Property assessments on the North Shore are, for the most part, holding steady this year, with averages for single-family and strata homes fluctuating by no more than two per cent.

No doubt, higher interest rates are cooling the buying power of house hunters. But, at $2 million for a single-family home in North Vancouver, and $3 million in West Van, “steady” assessments mean little for affordability in a region that desperately needs it.

The province has an omnibus of new housing policies coming into effect in 2024 intended to bring about generational change. Among them: a crackdown on short-term rentals, a ban on public hearings for development proposals that comply with official community plans, expansion of the speculation and vacancy tax, an end to single-family zoning with fourplexes allowed on any lot by right, automatic allowance of secondary suites, minimum tower heights of 10 storeys near transit exchanges and 20 storeys near SkyTrain, plus fresh housing targets for municipalities to see through to completion.

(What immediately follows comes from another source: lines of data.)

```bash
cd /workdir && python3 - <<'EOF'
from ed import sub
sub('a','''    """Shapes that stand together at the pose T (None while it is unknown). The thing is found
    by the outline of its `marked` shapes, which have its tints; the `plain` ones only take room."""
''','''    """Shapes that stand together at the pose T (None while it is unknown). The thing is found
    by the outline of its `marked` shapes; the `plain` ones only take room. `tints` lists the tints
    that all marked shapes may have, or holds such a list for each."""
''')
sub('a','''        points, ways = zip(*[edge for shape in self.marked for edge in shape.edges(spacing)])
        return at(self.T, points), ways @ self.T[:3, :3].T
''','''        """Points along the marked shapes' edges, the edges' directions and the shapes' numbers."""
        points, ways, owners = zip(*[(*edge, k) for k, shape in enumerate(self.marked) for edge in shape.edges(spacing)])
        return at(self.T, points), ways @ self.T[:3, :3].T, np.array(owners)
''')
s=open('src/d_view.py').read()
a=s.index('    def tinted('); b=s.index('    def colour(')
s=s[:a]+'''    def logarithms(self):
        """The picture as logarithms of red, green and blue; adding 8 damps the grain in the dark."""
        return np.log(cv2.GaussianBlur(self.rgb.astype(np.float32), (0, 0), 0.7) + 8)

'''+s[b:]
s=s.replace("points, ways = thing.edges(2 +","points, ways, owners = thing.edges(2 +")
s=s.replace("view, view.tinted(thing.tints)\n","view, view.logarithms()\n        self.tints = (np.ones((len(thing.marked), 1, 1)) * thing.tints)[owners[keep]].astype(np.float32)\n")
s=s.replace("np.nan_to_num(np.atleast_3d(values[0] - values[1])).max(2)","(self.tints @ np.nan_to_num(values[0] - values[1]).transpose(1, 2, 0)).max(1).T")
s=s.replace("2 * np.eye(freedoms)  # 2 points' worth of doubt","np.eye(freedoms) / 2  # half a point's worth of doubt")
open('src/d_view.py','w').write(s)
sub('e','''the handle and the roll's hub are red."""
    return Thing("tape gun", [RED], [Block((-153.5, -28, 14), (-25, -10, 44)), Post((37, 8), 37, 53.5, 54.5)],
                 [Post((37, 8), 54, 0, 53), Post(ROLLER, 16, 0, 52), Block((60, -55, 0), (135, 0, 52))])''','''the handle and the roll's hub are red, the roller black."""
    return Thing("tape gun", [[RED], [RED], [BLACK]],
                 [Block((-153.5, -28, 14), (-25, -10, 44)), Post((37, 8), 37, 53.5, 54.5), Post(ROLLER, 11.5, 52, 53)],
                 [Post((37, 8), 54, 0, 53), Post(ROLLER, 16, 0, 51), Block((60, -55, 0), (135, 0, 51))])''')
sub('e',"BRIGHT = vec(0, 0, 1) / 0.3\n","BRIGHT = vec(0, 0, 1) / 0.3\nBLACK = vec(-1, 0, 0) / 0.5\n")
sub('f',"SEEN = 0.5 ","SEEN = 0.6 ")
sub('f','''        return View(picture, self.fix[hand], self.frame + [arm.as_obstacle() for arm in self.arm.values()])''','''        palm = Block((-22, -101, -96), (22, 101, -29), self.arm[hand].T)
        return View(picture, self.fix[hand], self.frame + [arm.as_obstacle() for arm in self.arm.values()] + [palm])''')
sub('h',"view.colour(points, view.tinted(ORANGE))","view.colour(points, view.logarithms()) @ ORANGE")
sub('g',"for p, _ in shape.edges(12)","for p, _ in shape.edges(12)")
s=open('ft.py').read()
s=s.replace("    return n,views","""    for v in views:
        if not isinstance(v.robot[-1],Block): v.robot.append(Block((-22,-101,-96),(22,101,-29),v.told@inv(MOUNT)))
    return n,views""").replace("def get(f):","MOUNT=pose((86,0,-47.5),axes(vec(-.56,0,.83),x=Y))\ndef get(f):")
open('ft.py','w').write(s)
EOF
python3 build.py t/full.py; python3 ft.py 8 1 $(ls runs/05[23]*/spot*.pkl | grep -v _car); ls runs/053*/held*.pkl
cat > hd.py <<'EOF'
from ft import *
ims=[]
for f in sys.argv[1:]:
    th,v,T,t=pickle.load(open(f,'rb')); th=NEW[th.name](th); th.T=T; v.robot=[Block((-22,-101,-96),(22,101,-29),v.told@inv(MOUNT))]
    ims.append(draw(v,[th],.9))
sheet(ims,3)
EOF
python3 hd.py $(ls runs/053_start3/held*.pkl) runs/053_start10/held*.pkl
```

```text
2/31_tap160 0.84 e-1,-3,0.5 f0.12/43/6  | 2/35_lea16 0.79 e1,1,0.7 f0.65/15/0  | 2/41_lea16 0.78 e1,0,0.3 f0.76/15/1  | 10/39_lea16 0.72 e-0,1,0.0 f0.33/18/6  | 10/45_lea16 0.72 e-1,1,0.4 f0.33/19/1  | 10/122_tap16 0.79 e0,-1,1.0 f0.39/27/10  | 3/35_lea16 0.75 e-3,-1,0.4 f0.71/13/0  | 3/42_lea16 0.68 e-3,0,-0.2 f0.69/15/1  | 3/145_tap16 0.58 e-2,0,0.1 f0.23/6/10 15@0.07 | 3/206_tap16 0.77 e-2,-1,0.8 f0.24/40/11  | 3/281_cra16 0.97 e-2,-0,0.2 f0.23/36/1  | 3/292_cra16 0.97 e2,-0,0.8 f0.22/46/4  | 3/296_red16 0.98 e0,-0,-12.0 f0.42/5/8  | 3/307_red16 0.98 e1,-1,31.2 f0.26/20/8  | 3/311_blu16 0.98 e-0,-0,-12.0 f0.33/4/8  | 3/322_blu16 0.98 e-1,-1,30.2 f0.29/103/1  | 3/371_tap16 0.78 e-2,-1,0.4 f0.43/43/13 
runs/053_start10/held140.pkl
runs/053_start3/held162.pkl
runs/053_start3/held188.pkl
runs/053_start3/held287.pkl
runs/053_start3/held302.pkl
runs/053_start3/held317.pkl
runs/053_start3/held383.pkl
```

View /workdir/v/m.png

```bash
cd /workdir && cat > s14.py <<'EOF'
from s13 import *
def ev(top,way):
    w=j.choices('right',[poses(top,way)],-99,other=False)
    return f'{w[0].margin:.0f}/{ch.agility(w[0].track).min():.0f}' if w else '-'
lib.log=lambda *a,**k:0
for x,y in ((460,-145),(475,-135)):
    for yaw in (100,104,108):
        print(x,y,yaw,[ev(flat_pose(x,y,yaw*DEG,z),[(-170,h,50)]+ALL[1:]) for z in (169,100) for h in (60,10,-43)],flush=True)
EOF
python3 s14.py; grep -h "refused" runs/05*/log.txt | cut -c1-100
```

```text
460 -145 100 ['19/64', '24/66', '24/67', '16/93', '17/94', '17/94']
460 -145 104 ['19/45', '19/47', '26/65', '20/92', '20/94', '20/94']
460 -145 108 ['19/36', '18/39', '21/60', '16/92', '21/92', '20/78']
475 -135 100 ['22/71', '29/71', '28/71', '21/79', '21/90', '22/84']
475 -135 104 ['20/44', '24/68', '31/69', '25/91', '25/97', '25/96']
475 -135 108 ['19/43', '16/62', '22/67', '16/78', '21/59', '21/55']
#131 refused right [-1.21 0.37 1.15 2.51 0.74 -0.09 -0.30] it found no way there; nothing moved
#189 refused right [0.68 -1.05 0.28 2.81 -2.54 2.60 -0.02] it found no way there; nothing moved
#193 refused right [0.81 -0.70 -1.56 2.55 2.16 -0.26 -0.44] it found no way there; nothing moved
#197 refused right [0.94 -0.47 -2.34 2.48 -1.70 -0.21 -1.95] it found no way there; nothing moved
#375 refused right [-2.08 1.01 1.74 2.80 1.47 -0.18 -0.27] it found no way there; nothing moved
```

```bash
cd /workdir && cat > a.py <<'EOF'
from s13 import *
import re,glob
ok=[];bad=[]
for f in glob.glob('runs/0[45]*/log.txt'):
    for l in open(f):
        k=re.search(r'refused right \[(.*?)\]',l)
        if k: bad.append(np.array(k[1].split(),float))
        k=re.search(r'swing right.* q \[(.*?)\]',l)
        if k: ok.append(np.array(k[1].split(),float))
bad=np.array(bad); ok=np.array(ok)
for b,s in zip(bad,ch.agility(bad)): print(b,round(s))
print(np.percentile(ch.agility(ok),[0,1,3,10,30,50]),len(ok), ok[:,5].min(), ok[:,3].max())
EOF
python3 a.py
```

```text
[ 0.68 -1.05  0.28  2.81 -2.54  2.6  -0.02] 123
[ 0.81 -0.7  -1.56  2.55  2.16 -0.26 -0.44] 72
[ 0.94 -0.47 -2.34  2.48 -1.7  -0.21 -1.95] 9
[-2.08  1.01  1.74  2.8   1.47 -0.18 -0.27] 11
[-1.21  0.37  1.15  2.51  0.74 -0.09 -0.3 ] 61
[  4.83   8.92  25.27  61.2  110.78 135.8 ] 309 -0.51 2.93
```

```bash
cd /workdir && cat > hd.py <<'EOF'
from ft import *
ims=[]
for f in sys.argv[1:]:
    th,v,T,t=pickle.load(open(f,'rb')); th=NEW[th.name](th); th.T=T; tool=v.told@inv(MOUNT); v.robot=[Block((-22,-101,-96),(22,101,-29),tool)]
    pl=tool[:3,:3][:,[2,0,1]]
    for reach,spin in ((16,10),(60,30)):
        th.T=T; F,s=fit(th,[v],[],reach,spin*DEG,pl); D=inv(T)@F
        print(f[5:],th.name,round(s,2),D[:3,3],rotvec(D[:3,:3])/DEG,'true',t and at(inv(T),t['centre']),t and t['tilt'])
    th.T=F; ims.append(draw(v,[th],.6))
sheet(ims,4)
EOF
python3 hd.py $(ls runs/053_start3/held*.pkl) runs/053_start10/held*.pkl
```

The province estimates the changes could produce 293,000 new homes over the next decade. The strategy is to flood the market with housing options, rather than stifle it with regulations. Polices like these may make a significant impact on the availability and price of housing, but it will take years before we really know.

Deciding the pace, size, location and form of new development has been one of the main responsibilities that municipalities have had in Canada. Our councils now need to spend less time worrying about whether to accommodate a growing population and more time planning for how.